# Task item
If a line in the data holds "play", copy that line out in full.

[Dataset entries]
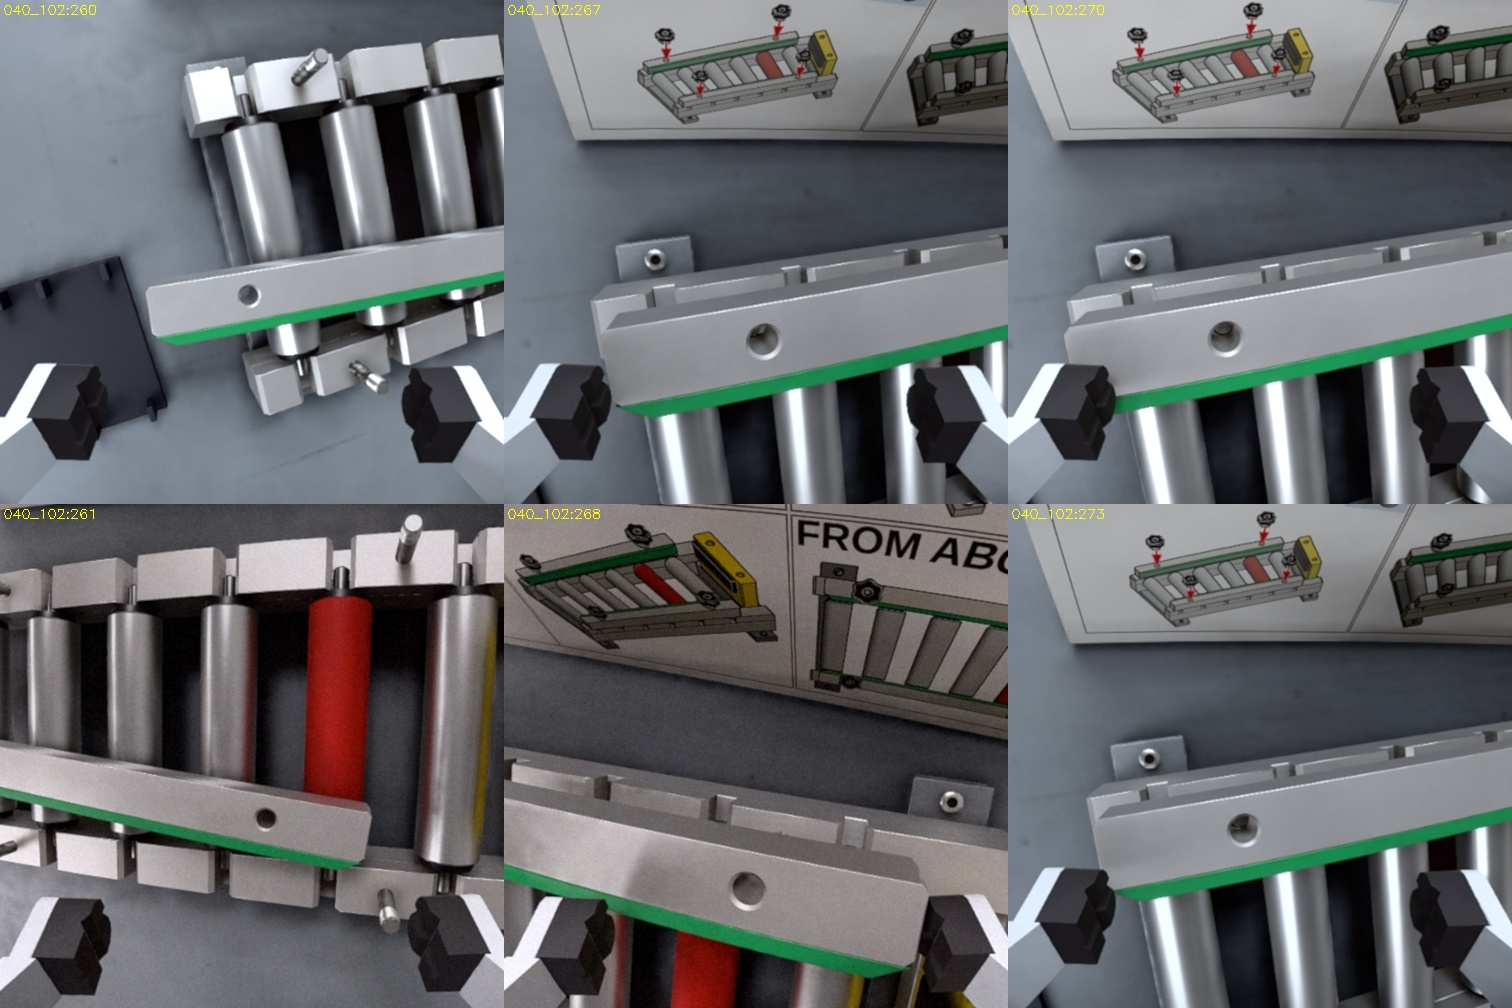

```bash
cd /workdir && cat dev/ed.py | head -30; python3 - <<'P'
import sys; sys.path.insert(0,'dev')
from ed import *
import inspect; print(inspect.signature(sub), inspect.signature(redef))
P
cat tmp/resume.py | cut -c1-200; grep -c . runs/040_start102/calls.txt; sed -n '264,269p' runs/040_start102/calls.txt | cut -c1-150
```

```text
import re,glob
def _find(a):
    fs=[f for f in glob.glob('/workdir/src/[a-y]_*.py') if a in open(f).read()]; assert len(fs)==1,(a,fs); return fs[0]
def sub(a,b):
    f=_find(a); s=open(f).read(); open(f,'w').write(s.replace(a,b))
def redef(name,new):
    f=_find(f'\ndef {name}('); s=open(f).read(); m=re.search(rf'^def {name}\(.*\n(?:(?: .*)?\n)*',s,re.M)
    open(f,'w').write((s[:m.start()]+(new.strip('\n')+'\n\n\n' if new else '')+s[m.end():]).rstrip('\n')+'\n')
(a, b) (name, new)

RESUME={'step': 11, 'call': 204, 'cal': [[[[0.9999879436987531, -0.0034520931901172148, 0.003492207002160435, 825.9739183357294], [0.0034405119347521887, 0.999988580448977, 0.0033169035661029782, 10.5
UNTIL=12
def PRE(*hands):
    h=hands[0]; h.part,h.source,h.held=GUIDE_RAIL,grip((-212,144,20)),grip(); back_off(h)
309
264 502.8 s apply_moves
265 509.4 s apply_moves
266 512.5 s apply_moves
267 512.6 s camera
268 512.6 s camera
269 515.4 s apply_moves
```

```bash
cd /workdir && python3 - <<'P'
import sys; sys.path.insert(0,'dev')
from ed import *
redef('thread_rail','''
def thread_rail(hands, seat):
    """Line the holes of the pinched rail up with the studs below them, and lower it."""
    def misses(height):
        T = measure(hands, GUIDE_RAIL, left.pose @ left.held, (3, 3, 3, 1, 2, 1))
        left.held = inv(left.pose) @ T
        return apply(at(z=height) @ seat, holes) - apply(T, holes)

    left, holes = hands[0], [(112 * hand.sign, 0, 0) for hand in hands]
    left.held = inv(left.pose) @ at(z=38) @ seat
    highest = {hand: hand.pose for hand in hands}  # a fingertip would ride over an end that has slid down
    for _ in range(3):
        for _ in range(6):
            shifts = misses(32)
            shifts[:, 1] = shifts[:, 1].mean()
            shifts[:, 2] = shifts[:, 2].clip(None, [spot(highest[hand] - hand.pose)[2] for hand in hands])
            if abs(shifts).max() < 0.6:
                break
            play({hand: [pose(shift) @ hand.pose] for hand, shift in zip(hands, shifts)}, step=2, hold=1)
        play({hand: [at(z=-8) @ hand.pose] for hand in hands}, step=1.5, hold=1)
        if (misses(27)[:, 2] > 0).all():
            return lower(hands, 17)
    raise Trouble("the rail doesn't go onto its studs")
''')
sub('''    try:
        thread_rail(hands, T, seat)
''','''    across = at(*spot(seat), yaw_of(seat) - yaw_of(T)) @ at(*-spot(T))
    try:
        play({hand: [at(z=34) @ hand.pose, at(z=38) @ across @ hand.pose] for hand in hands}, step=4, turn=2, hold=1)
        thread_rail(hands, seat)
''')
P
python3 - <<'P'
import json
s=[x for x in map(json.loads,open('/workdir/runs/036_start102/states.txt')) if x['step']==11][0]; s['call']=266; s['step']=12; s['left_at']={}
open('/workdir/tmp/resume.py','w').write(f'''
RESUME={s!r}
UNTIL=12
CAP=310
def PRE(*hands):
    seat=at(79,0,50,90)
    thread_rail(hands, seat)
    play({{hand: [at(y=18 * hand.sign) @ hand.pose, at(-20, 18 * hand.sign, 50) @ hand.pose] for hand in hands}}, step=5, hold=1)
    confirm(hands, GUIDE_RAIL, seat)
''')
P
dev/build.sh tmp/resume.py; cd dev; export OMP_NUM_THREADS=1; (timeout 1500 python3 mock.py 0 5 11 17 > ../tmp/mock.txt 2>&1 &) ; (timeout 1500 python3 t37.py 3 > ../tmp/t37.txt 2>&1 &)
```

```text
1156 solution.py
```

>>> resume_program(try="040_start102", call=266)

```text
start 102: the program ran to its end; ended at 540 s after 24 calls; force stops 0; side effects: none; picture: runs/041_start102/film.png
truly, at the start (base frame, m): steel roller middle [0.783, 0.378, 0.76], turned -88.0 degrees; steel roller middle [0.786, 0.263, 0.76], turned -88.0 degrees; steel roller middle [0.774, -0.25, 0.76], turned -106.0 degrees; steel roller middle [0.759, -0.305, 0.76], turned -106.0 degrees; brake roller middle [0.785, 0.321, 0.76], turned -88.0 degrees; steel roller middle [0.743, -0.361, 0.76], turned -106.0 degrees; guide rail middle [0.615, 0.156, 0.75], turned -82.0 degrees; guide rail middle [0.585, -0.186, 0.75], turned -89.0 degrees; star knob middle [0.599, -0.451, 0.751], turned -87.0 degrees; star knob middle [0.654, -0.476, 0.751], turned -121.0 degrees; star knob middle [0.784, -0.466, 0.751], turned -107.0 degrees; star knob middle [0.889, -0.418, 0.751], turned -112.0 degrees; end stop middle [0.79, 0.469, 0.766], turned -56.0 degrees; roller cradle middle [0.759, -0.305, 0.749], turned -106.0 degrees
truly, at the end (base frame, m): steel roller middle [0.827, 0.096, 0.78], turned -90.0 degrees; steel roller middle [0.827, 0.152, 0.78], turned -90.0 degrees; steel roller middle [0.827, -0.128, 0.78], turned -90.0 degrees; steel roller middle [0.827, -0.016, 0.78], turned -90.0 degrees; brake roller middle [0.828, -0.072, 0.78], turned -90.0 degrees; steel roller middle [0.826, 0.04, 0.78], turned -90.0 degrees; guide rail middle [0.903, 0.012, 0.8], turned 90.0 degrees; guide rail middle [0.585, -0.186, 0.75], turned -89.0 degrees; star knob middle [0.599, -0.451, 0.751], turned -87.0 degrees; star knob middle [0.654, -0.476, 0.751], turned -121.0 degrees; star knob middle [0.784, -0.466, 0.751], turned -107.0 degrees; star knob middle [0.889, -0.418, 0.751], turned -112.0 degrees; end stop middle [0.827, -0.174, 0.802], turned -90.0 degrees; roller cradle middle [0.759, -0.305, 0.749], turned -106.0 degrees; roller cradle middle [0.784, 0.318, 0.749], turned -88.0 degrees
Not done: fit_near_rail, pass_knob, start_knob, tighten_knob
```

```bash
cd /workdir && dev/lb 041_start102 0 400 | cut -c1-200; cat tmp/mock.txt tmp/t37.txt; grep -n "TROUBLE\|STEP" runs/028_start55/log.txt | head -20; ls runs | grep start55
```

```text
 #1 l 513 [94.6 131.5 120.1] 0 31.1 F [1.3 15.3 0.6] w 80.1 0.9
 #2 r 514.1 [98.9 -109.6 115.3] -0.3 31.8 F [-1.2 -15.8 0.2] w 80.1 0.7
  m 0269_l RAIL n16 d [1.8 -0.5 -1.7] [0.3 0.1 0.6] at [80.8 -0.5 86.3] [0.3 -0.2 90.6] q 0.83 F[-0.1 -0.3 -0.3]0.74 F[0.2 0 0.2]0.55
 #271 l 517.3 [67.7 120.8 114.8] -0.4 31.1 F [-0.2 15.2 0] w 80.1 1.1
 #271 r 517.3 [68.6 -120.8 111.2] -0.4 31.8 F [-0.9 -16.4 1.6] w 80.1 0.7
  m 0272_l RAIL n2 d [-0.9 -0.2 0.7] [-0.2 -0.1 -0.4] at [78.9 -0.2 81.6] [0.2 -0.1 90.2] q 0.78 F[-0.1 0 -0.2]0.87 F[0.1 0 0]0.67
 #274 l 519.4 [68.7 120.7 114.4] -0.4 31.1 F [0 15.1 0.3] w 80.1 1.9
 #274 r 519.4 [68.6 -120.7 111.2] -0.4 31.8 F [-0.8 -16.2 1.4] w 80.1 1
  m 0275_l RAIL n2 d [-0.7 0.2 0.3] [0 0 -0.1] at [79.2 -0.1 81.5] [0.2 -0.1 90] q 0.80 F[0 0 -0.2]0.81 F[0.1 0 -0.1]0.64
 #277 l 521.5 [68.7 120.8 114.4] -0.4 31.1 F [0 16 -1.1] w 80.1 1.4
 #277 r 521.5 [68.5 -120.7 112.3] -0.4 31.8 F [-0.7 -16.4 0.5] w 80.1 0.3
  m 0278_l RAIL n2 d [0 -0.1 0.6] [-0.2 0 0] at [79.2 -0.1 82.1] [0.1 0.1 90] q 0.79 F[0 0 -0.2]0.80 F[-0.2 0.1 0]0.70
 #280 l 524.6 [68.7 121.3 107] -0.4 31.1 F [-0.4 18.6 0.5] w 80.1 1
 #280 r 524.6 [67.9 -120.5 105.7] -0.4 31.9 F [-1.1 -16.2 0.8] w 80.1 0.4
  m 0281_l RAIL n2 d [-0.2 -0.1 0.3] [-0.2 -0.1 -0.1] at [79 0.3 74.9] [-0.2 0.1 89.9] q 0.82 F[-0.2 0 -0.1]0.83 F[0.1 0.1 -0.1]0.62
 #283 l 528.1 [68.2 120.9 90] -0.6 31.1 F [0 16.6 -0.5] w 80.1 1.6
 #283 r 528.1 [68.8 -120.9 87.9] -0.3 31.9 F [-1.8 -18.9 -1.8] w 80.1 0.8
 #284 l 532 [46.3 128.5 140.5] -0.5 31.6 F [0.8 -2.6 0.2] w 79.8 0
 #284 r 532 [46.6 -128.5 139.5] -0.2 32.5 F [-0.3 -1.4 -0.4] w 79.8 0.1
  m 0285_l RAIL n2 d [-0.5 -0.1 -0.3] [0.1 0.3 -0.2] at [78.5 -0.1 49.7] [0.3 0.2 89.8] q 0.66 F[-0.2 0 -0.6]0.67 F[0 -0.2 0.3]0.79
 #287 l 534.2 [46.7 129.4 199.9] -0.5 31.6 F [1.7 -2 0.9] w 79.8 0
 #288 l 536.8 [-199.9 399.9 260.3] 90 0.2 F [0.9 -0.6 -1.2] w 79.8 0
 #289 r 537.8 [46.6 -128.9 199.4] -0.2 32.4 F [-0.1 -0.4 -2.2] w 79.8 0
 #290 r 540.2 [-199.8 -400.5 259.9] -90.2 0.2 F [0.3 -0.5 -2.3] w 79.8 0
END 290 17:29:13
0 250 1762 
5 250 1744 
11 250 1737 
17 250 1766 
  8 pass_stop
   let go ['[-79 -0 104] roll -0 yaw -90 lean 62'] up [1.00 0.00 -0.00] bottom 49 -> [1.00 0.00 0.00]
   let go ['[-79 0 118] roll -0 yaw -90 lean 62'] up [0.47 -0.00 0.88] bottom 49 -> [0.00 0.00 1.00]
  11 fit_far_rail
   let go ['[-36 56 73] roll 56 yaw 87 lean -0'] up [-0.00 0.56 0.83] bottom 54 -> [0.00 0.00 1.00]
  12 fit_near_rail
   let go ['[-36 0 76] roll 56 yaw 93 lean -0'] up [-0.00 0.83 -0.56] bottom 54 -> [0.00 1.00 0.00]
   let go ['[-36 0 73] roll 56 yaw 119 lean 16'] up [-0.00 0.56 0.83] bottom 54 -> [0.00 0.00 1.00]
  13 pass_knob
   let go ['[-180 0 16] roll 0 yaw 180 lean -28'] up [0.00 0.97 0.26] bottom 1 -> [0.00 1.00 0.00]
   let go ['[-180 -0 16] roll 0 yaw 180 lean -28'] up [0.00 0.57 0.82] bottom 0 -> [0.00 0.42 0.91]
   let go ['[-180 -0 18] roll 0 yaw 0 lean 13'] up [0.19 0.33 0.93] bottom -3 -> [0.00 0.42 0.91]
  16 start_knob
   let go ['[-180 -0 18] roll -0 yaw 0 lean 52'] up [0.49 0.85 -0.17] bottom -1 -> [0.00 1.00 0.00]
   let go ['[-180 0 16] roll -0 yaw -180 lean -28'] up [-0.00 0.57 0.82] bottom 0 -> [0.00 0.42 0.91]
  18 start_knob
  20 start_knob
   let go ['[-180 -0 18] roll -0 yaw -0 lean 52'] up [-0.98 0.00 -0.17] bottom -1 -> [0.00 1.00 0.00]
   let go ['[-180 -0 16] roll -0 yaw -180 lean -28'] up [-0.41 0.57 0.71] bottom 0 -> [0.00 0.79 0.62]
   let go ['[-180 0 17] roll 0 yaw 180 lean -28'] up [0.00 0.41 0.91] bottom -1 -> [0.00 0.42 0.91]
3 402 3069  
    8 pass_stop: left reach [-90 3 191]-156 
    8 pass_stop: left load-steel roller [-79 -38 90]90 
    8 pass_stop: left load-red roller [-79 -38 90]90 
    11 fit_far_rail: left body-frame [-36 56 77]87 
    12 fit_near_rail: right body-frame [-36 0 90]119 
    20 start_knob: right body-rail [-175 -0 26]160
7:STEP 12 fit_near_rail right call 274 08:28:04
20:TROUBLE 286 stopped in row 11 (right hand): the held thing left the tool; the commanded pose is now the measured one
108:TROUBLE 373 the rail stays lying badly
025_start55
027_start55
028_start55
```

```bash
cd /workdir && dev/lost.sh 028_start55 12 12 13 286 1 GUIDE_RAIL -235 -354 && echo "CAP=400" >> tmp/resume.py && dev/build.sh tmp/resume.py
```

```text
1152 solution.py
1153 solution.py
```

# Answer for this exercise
            play({hand: [pose(shift) @ hand.pose] for hand, shift in zip(hands, shifts)}, step=2, hold=1)
        play({hand: [at(z=-8) @ hand.pose] for hand in hands}, step=1.5, hold=1)
        play({hand: [at(z=34) @ hand.pose, at(z=38) @ across @ hand.pose] for hand in hands}, step=4, turn=2, hold=1)
    play({{hand: [at(y=18 * hand.sign) @ hand.pose, at(-20, 18 * hand.sign, 50) @ hand.pose] for hand in hands}}, step=5, hold=1)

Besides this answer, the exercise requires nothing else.